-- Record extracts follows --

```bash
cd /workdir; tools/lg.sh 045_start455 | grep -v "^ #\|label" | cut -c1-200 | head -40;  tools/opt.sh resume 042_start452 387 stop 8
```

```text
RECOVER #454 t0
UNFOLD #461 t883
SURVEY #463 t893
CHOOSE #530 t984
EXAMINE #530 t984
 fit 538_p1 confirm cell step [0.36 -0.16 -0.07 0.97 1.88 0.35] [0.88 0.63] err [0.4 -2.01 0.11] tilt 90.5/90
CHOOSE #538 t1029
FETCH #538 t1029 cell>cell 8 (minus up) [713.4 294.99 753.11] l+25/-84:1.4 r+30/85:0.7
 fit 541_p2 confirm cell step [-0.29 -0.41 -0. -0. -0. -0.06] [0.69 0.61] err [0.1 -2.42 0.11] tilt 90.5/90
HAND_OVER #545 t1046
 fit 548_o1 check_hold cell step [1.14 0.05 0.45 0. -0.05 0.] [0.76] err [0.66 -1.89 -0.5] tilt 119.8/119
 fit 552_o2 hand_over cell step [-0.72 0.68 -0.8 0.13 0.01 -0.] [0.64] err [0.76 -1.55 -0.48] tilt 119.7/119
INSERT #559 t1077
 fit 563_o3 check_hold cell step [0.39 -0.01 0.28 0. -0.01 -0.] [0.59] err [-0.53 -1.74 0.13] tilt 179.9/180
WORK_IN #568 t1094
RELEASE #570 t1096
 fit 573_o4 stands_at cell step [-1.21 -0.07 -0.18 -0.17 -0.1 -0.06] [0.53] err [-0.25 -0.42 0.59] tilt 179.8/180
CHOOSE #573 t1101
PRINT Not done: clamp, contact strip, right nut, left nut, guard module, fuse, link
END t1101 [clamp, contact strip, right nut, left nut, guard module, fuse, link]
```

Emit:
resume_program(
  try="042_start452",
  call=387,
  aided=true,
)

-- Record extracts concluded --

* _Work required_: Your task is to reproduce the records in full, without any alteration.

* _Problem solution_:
```bash
cd /workdir; tools/lg.sh 045_start455 | grep -v "^ #\|label" | cut -c1-200 | head -40;  tools/opt.sh resume 042_start452 387 stop 8
```

```text
RECOVER #454 t0
UNFOLD #461 t883
SURVEY #463 t893
CHOOSE #530 t984
EXAMINE #530 t984
 fit 538_p1 confirm cell step [0.36 -0.16 -0.07 0.97 1.88 0.35] [0.88 0.63] err [0.4 -2.01 0.11] tilt 90.5/90
CHOOSE #538 t1029
FETCH #538 t1029 cell>cell 8 (minus up) [713.4 294.99 753.11] l+25/-84:1.4 r+30/85:0.7
 fit 541_p2 confirm cell step [-0.29 -0.41 -0. -0. -0. -0.06] [0.69 0.61] err [0.1 -2.42 0.11] tilt 90.5/90
HAND_OVER #545 t1046
 fit 548_o1 check_hold cell step [1.14 0.05 0.45 0. -0.05 0.] [0.76] err [0.66 -1.89 -0.5] tilt 119.8/119
 fit 552_o2 hand_over cell step [-0.72 0.68 -0.8 0.13 0.01 -0.] [0.64] err [0.76 -1.55 -0.48] tilt 119.7/119
INSERT #559 t1077
 fit 563_o3 check_hold cell step [0.39 -0.01 0.28 0. -0.01 -0.] [0.59] err [-0.53 -1.74 0.13] tilt 179.9/180
WORK_IN #568 t1094
RELEASE #570 t1096
 fit 573_o4 stands_at cell step [-1.21 -0.07 -0.18 -0.17 -0.1 -0.06] [0.53] err [-0.25 -0.42 0.59] tilt 179.8/180
CHOOSE #573 t1101
PRINT Not done: clamp, contact strip, right nut, left nut, guard module, fuse, link
END t1101 [clamp, contact strip, right nut, left nut, guard module, fuse, link]
```

Emit:
resume_program(
  try="042_start452",
  call=387,
  aided=true,
)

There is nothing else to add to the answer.